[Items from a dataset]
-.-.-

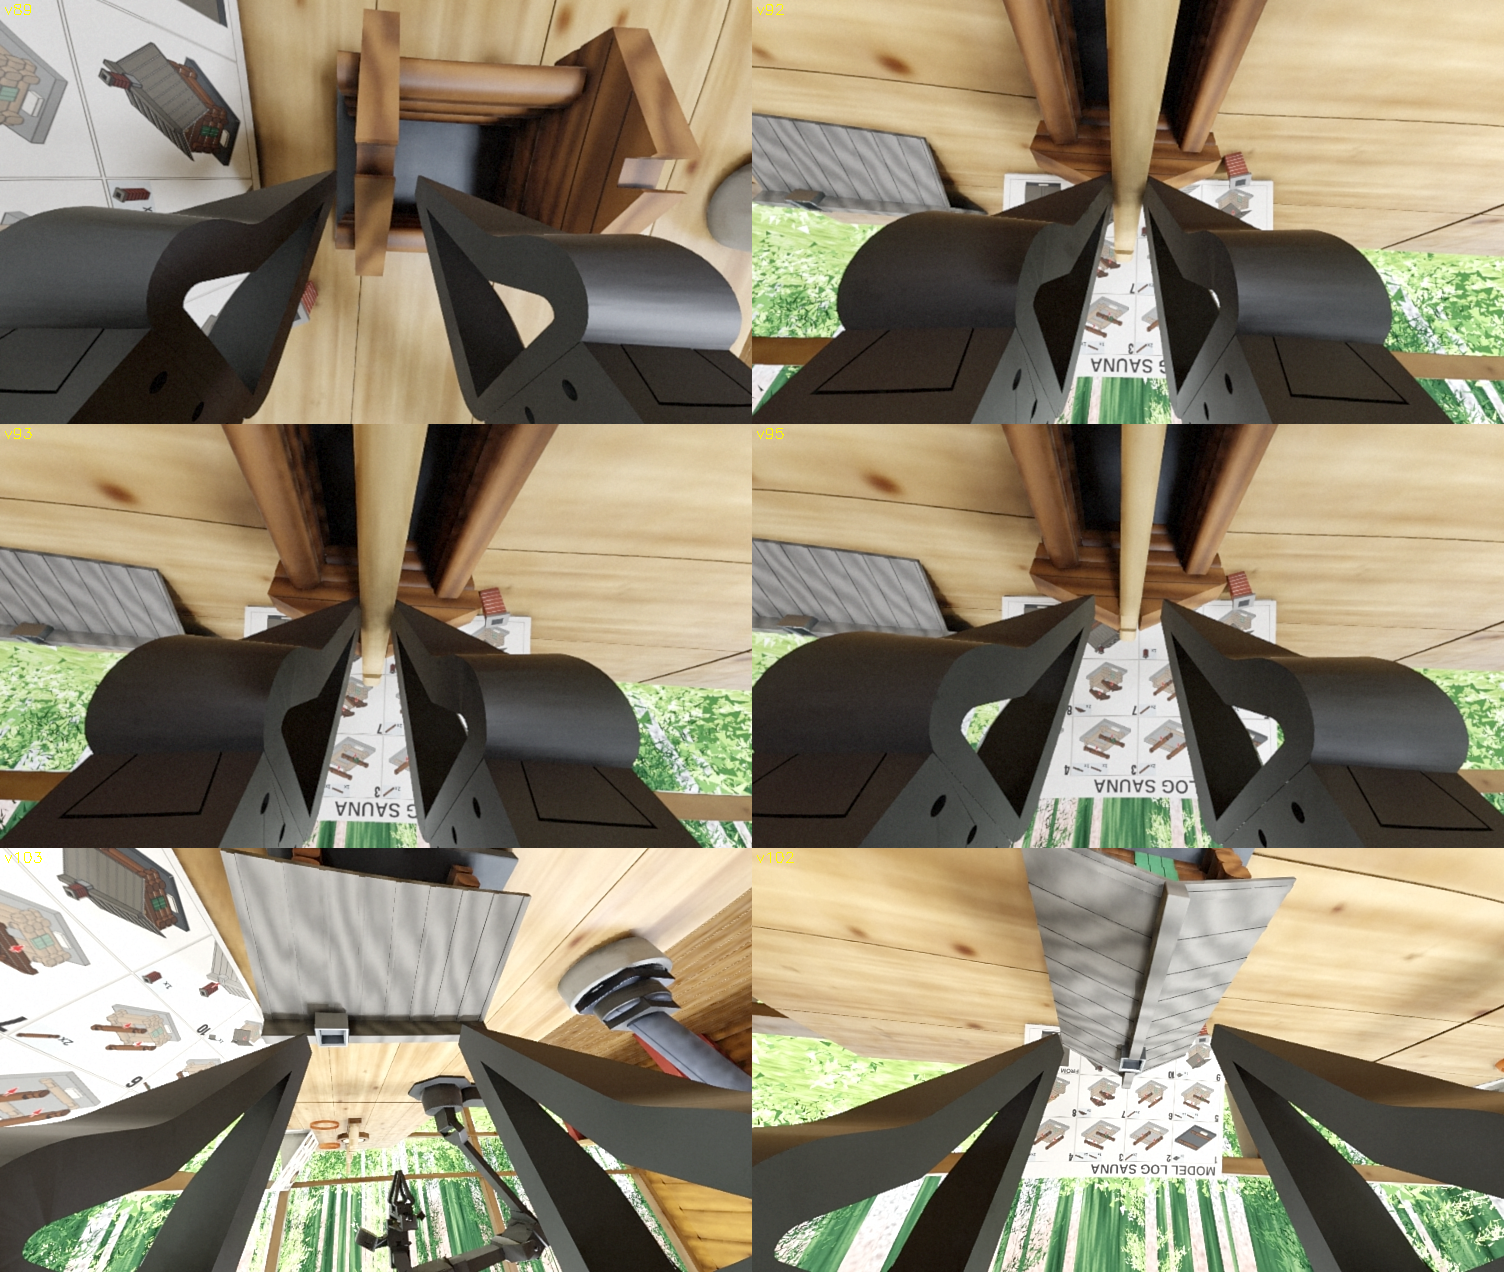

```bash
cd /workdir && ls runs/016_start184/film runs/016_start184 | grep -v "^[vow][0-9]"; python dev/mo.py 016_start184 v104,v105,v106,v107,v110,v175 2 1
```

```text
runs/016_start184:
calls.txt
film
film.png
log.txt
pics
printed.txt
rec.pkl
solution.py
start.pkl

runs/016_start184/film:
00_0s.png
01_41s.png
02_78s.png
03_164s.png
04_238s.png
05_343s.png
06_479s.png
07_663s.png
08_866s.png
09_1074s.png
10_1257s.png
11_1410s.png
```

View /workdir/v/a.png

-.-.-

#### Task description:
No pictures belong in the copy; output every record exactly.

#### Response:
```bash
cd /workdir && ls runs/016_start184/film runs/016_start184 | grep -v "^[vow][0-9]"; python dev/mo.py 016_start184 v104,v105,v106,v107,v110,v175 2 1
```

```text
runs/016_start184:
calls.txt
film
film.png
log.txt
pics
printed.txt
rec.pkl
solution.py
start.pkl

runs/016_start184/film:
00_0s.png
01_41s.png
02_78s.png
03_164s.png
04_238s.png
05_343s.png
06_479s.png
07_663s.png
08_866s.png
09_1074s.png
10_1257s.png
11_1410s.png
```

View /workdir/v/a.png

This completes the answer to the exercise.